Relatório que fez Misael, anjo enviado à Terra, no ano 2009 da era de Jesus de Nazaré:

A Terra era uniforme e vazia e as trevas cobriam o abismo. Deus decidiu fazer o céu, a terra e a luz.

            Traçou um esboço a guache creme. Primeiramente pintou uma aguada em toda a área, deixando as zonas claras com a cor do vazio. A cor foi obtida misturando branco opaco, negro-de-fumo, anil e um toque de carmesim. Pintou tons mais escuros da mesma mistura sobre a aguada inicial, ainda húmida. As áreas suaves do céu, mais claras, obteve-as passando uma esponja. As colinas, os fundos e alguns recortes do céu foram acrescentados depois de o resto ficar seco.

            O efeito dos raios solares e o efeito do nevoeiro obteve-os com aguadas transparentes de branco opaco e um pouco de ocre amarelo.
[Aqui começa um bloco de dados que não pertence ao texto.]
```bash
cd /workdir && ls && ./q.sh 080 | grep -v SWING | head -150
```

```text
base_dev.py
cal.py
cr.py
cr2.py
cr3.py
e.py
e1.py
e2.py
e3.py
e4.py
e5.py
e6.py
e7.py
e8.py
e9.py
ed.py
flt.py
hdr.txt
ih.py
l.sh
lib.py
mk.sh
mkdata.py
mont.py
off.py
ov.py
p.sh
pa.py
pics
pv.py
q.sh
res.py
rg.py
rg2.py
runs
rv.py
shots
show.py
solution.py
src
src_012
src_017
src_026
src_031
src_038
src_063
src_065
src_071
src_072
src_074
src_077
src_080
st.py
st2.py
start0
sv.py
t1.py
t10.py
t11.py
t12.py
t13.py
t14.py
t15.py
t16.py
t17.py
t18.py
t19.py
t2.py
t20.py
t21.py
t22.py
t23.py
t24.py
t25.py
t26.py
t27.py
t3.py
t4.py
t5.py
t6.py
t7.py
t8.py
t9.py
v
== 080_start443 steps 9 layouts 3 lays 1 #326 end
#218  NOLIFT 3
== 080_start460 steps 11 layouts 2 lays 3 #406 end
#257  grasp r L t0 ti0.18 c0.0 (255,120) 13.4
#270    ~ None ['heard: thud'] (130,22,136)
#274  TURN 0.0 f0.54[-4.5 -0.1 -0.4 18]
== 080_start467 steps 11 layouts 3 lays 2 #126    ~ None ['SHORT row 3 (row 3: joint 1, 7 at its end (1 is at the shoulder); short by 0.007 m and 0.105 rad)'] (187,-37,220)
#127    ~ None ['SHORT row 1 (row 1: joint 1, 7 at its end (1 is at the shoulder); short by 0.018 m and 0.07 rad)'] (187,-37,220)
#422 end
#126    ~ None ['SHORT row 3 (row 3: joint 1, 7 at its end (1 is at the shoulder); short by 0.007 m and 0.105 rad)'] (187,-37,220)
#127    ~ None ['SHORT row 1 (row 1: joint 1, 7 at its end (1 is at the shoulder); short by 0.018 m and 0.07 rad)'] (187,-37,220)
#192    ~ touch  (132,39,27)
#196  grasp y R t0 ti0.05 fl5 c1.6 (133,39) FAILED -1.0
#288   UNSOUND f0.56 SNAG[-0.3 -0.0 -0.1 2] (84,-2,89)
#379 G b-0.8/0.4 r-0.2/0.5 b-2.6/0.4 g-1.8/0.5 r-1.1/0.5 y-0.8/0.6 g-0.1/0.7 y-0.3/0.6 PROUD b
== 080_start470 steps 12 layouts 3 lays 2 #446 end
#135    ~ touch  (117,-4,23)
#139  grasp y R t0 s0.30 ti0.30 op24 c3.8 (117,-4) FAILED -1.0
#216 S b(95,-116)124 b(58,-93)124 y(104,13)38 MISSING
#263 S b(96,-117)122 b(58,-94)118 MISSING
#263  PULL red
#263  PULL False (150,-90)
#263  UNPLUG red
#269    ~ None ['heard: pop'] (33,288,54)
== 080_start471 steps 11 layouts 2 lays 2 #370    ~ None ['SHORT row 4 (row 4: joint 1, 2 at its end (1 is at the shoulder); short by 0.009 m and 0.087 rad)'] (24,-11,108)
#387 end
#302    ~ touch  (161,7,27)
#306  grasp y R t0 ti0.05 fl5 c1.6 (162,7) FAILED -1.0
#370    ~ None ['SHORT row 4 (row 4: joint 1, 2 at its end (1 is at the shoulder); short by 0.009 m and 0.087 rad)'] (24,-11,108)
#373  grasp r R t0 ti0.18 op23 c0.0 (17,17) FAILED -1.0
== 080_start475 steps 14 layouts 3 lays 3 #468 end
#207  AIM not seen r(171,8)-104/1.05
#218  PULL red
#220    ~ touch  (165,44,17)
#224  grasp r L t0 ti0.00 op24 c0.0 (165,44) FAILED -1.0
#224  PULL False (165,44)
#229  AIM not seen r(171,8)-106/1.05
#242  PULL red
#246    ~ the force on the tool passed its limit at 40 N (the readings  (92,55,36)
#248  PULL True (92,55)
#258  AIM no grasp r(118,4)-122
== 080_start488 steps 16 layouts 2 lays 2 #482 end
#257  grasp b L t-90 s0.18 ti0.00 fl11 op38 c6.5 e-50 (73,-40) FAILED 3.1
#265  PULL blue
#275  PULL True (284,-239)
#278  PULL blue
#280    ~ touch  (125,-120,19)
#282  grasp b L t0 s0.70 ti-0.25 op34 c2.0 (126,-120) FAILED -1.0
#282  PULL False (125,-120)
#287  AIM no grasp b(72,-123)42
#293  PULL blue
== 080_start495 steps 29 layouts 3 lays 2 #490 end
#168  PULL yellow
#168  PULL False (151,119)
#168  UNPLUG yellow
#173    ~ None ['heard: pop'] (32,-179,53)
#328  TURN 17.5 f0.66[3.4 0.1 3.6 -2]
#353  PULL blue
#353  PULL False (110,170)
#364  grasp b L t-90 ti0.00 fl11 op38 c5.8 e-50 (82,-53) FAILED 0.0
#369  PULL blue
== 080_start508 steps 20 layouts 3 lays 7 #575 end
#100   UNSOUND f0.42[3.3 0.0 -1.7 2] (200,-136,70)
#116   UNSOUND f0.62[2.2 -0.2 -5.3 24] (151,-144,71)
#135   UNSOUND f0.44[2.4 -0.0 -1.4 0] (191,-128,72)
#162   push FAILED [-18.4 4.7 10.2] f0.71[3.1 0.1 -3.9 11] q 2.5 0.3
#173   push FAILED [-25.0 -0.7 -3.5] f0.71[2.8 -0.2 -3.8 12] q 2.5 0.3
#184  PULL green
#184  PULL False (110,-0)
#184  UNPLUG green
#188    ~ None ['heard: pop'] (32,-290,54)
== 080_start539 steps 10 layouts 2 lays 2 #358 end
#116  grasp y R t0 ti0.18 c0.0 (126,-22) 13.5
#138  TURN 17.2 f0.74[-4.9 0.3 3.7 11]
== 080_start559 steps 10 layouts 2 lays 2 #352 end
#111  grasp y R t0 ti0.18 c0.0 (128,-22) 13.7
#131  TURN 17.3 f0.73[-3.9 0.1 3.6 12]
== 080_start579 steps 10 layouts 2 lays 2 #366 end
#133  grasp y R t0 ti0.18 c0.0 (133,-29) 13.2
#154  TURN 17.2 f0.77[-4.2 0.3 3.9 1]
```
            Afastando-se do cavalete, Deus viu que tudo isto era belo. Então pintou todos os animais que existem nos oceanos, na terra e no céu; abençoou-os e ordenou que se multiplicassem.

            E apreciando a magnífica obra que saíra do seu pincel, ficou satisfeito. Disse então: «façamos o homem à nossa imagem e semelhança, para que domine sobre os peixes do mar, sobre as aves do céu, sobre os animais domésticos e sobre todos os répteis que rastejam sobre a terra».

Depois, entre os Querubins do sétimo céu que presidem às galáxias do universo, pôs Uriel num lugar proeminente, encarregando-o do departamento da via láctea, sistema solar,  coadjuvado por vários arcanjos e anjos numa cadeia hierárquica de importância em função dos continentes, terra, mar e céu, por que respondiam.

E nesta hierarquia celeste, atribuiu Deus ao arcanjo Rafael a Terra, a Gabriel a porção da Terra que viria a ser Portugal e a mim, Misael, uma língua de terra da Malcata à Marofa.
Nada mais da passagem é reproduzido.